Chomsky’s second great early insight was that syntax could not be adequately captured by the notion of “word order” with which syntax was often conflated (especially in the English-speaking world, due the relatively impoverished nature of English inflection and morphology). Rather, it is the tree-like syntactic structure of sentences that must be the object of syntactic inquiry. It is only because we can capture the phrasal hierarchical structure of a sentence like “the boy who fed the dog chased the girl” that we can understand that semantically it is the boy who chased the girl (despite the word sequence “the dog chased the girl” being present in the sentence).

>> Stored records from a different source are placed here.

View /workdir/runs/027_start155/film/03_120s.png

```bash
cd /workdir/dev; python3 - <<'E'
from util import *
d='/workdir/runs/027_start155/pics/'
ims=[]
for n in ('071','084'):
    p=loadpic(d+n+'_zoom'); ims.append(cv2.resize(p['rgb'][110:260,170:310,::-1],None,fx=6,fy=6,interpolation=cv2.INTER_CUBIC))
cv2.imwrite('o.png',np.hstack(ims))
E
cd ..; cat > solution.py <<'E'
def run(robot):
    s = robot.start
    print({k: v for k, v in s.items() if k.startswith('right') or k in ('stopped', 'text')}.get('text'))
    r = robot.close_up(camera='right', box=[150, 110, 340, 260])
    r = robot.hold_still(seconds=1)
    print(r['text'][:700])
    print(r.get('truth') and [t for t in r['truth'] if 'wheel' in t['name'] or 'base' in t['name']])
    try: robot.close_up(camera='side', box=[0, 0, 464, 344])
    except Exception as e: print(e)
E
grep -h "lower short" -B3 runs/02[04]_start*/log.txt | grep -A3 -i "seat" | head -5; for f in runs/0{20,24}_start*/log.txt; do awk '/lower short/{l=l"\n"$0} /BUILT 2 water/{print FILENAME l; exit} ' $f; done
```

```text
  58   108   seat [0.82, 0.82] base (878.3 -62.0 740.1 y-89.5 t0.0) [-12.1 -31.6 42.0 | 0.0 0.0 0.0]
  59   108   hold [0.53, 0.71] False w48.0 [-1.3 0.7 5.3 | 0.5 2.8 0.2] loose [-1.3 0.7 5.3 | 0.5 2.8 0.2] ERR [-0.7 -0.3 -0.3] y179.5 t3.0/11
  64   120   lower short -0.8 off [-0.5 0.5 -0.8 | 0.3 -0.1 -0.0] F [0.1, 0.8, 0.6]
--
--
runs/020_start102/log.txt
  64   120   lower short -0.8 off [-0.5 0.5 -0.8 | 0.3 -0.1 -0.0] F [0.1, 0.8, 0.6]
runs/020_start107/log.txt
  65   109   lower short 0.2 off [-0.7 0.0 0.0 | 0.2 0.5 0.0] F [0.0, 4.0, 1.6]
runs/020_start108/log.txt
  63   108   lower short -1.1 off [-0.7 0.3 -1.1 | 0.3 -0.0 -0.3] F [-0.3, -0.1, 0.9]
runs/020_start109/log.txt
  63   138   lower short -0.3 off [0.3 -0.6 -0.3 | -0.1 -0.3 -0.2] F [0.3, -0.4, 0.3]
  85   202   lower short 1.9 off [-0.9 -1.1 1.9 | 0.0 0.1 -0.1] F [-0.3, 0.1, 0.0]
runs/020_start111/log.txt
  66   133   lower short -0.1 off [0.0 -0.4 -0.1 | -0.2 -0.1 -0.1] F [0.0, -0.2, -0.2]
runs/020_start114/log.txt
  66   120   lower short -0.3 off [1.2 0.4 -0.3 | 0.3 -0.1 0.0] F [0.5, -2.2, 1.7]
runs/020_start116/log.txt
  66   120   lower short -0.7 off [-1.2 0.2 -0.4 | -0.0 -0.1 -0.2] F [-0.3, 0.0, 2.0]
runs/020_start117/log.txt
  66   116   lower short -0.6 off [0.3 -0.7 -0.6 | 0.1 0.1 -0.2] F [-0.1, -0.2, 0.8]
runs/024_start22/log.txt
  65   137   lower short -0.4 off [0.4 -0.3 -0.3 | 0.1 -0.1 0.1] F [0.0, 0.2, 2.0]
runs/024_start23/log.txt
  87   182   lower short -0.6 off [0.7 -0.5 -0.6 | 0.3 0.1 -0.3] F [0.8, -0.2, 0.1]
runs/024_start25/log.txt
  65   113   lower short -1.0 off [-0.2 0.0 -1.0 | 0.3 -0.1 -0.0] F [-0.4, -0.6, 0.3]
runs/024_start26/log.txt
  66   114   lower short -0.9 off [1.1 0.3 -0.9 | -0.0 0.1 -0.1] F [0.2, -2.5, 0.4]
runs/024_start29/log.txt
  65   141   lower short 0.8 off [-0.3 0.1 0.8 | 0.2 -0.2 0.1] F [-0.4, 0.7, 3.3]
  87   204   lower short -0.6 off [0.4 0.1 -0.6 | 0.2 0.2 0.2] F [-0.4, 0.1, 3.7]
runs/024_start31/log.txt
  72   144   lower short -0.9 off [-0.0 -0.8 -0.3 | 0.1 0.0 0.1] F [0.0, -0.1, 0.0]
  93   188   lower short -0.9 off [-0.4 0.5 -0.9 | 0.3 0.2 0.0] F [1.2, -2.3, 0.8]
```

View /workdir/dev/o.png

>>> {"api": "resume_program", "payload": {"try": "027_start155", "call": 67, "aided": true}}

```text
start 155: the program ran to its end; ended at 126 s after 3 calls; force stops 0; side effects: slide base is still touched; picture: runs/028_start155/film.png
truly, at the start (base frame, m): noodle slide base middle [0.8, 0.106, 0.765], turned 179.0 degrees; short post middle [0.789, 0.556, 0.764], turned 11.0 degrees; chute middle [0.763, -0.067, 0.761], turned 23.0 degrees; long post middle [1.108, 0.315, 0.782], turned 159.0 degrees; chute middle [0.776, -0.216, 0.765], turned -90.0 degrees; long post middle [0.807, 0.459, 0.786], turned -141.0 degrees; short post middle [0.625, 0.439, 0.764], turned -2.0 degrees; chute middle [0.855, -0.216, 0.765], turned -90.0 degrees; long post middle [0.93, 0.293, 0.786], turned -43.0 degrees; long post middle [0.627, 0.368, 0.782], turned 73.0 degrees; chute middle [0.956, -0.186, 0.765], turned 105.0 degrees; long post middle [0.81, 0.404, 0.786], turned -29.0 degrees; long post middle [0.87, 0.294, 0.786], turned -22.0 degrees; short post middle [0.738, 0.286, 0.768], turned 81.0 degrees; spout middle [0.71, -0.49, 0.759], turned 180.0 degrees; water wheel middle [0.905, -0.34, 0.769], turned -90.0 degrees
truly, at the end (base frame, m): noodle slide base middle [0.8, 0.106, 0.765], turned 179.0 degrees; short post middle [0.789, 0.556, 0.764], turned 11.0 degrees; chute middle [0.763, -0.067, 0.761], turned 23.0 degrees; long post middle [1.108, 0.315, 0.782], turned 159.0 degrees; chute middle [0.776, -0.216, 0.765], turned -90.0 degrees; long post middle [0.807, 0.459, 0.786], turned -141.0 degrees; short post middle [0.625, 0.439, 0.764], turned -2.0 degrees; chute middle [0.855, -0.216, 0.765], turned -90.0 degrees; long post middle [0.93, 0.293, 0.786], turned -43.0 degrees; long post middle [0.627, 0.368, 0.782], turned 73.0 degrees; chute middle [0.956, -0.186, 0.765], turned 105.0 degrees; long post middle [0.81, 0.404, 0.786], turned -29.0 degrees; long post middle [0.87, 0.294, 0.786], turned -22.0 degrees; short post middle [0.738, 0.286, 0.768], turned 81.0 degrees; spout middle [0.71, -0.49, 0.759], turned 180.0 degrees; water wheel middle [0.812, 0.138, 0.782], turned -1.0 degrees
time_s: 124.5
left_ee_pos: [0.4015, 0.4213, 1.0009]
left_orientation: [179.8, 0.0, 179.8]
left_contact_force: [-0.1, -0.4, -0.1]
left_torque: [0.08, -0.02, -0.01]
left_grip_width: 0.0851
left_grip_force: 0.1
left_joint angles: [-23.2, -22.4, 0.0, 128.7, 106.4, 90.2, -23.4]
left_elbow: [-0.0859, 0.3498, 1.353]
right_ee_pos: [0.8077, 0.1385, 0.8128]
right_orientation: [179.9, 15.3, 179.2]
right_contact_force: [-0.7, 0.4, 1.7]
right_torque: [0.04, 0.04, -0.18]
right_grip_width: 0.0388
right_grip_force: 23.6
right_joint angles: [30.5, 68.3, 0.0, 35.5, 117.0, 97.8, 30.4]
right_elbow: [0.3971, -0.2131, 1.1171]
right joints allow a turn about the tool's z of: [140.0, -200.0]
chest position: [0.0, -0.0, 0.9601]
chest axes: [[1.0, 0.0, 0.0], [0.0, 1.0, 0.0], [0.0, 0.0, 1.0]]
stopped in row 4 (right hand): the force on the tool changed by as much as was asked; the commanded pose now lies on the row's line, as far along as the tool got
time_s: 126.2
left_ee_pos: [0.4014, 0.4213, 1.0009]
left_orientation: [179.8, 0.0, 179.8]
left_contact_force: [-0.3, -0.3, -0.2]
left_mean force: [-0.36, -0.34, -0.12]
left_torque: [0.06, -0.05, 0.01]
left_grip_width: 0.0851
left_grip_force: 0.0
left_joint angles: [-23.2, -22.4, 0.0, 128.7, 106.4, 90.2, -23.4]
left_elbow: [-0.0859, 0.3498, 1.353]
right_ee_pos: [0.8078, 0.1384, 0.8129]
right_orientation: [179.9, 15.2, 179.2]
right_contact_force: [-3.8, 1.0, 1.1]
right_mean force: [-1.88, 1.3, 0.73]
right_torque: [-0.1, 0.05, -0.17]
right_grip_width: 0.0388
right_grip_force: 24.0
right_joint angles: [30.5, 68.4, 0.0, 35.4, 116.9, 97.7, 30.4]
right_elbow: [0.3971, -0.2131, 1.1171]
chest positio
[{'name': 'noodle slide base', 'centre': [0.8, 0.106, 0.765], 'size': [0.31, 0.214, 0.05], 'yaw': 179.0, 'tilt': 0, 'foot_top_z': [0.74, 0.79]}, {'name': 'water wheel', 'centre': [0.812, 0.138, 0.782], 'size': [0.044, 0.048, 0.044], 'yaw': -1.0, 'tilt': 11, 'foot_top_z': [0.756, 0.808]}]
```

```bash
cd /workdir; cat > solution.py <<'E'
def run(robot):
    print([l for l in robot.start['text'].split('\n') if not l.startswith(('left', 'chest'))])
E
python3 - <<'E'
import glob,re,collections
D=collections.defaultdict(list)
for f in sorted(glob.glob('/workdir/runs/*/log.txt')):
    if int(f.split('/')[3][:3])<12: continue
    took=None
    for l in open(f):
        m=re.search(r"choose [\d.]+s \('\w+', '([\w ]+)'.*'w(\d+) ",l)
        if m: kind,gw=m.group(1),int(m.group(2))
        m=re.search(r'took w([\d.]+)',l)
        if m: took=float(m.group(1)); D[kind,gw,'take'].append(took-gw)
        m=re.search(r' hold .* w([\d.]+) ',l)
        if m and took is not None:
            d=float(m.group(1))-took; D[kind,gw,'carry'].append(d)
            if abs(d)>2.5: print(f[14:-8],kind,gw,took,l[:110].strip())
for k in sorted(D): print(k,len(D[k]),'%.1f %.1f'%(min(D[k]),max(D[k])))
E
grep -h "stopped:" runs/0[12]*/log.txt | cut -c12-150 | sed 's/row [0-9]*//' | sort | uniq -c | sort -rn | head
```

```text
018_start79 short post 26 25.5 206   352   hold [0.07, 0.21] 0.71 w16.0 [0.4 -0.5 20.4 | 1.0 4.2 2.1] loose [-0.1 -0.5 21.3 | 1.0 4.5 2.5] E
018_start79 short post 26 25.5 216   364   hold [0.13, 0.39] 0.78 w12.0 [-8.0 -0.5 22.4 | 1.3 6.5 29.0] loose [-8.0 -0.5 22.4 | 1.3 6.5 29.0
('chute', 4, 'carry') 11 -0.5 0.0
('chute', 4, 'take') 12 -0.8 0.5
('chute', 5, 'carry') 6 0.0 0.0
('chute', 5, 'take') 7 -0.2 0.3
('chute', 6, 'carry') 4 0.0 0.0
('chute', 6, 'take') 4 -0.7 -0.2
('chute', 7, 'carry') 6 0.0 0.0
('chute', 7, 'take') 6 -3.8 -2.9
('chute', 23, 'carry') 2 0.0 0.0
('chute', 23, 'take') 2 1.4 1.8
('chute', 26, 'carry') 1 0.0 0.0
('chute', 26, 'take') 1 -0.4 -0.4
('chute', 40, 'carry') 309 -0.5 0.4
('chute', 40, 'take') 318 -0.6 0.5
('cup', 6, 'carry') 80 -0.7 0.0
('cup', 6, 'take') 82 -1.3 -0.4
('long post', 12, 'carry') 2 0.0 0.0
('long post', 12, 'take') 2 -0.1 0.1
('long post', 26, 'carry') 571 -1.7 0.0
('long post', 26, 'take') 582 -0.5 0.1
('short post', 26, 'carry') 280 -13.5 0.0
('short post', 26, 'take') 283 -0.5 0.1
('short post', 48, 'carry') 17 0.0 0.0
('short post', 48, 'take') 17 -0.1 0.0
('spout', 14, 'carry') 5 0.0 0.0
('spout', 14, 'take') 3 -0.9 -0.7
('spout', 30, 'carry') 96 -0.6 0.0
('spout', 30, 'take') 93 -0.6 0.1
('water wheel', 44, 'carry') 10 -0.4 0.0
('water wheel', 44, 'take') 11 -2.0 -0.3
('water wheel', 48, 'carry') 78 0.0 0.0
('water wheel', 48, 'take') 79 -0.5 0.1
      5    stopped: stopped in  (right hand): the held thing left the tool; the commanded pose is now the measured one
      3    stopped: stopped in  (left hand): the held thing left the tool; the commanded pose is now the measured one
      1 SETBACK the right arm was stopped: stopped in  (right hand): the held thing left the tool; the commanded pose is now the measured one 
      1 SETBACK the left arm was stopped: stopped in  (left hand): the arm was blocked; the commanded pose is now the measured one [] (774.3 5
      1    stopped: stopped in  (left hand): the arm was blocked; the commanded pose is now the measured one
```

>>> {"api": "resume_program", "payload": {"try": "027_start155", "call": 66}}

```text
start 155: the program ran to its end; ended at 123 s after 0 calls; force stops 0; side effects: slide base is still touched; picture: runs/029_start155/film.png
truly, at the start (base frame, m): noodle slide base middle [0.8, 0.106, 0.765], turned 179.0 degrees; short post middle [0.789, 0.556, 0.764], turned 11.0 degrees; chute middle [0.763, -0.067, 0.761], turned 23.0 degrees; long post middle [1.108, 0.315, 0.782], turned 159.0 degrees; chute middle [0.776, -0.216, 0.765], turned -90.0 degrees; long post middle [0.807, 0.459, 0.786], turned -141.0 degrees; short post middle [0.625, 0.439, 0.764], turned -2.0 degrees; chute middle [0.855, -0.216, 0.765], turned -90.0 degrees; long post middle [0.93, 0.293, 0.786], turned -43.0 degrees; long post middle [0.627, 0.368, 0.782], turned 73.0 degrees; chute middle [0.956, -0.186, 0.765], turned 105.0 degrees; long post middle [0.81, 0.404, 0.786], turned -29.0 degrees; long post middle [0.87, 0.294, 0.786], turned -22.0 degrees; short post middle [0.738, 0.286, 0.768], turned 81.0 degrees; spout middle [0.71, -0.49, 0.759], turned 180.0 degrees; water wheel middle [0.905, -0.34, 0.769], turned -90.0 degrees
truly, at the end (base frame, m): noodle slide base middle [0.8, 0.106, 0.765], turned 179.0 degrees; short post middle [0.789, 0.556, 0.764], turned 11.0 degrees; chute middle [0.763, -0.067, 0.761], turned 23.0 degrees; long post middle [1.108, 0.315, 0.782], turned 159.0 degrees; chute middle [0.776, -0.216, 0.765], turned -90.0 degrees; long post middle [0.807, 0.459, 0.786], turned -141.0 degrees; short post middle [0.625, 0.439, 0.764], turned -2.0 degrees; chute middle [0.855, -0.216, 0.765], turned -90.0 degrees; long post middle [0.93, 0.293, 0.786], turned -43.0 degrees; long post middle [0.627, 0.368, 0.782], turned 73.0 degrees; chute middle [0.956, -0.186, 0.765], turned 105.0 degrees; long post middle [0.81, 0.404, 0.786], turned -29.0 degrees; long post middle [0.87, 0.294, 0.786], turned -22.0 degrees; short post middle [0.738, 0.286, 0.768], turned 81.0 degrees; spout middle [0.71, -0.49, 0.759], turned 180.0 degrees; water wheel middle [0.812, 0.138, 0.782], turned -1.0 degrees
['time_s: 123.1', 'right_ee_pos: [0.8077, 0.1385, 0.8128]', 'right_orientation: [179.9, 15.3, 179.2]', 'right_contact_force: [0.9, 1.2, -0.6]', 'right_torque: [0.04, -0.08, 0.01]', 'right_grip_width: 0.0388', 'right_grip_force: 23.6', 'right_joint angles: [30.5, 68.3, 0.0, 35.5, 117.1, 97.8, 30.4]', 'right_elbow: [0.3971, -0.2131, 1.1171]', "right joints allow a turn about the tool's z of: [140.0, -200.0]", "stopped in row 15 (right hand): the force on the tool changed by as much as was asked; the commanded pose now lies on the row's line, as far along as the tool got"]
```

These two insights—the structure-dependent nature of syntax and the value of rigorous mathematics in capturing the creative syntactic capacity—were almost instantly recognized as revolutionary. The timing of these insights seemed particularly opportune, because computers were at that time just becoming powerful enough to engage with human language and large-scale machine translation was seen as a major and quickly attainable goal at the time. Before Chomsky had even defended his PhD at Penn, he was invited in 1951 to join the prestigious Society of Fellows at Harvard, and after completing his PhD in 1955 he was invited to join the faculty of MIT, where he has remained ever since.